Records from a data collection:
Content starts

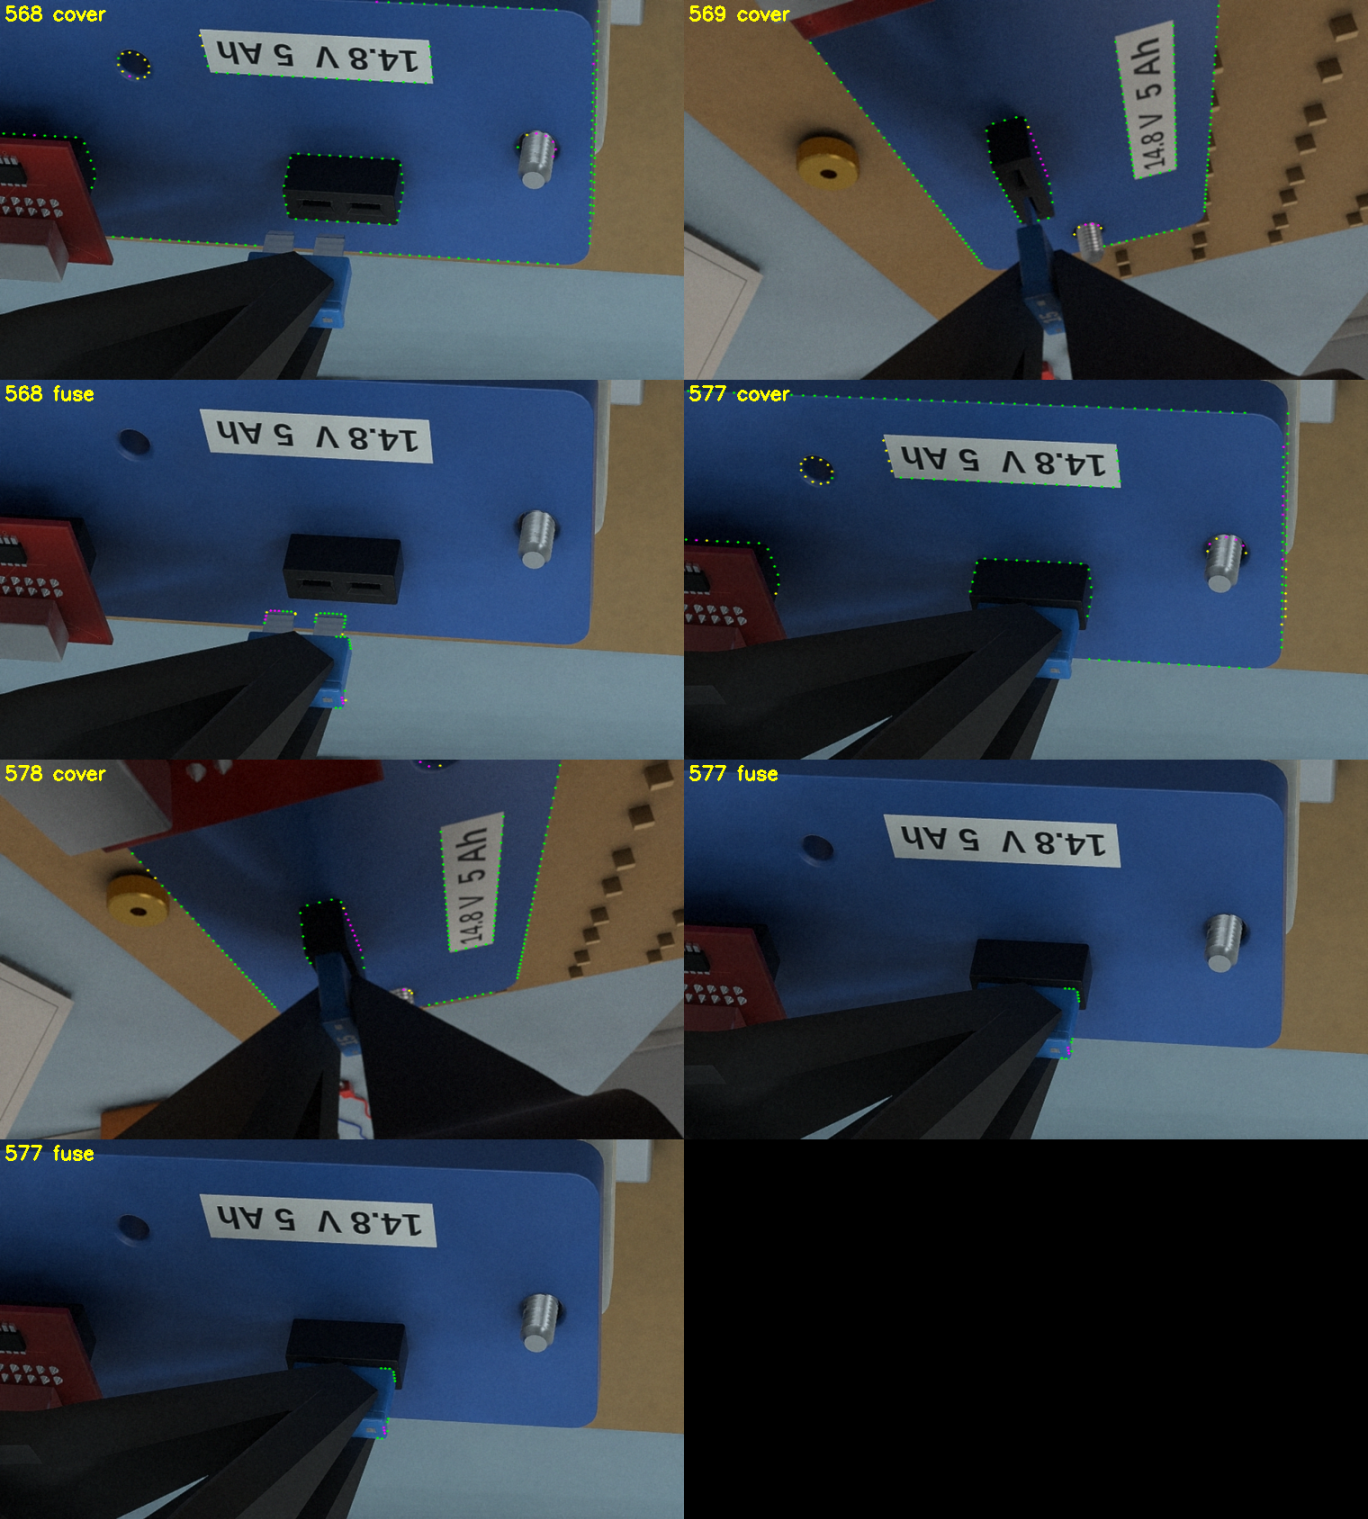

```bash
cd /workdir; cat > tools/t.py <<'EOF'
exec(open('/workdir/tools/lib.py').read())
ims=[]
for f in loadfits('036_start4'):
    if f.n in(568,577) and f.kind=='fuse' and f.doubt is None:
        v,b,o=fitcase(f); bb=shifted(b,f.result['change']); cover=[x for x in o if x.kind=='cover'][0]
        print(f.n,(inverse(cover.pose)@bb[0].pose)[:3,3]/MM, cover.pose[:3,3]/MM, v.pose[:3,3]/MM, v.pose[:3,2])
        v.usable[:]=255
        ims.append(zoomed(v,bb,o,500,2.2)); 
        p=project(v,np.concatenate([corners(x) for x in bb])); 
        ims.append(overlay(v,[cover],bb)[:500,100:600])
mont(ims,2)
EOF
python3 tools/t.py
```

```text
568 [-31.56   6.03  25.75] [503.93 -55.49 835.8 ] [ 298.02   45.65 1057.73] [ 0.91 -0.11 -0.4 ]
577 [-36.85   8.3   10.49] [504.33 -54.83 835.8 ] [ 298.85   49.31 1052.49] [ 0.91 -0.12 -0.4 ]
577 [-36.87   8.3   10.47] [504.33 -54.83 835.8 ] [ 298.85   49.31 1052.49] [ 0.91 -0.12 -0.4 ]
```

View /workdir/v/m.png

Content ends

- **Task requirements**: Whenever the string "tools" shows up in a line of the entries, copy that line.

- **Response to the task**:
cd /workdir; cat > tools/t.py <<'EOF'
exec(open('/workdir/tools/lib.py').read())
python3 tools/t.py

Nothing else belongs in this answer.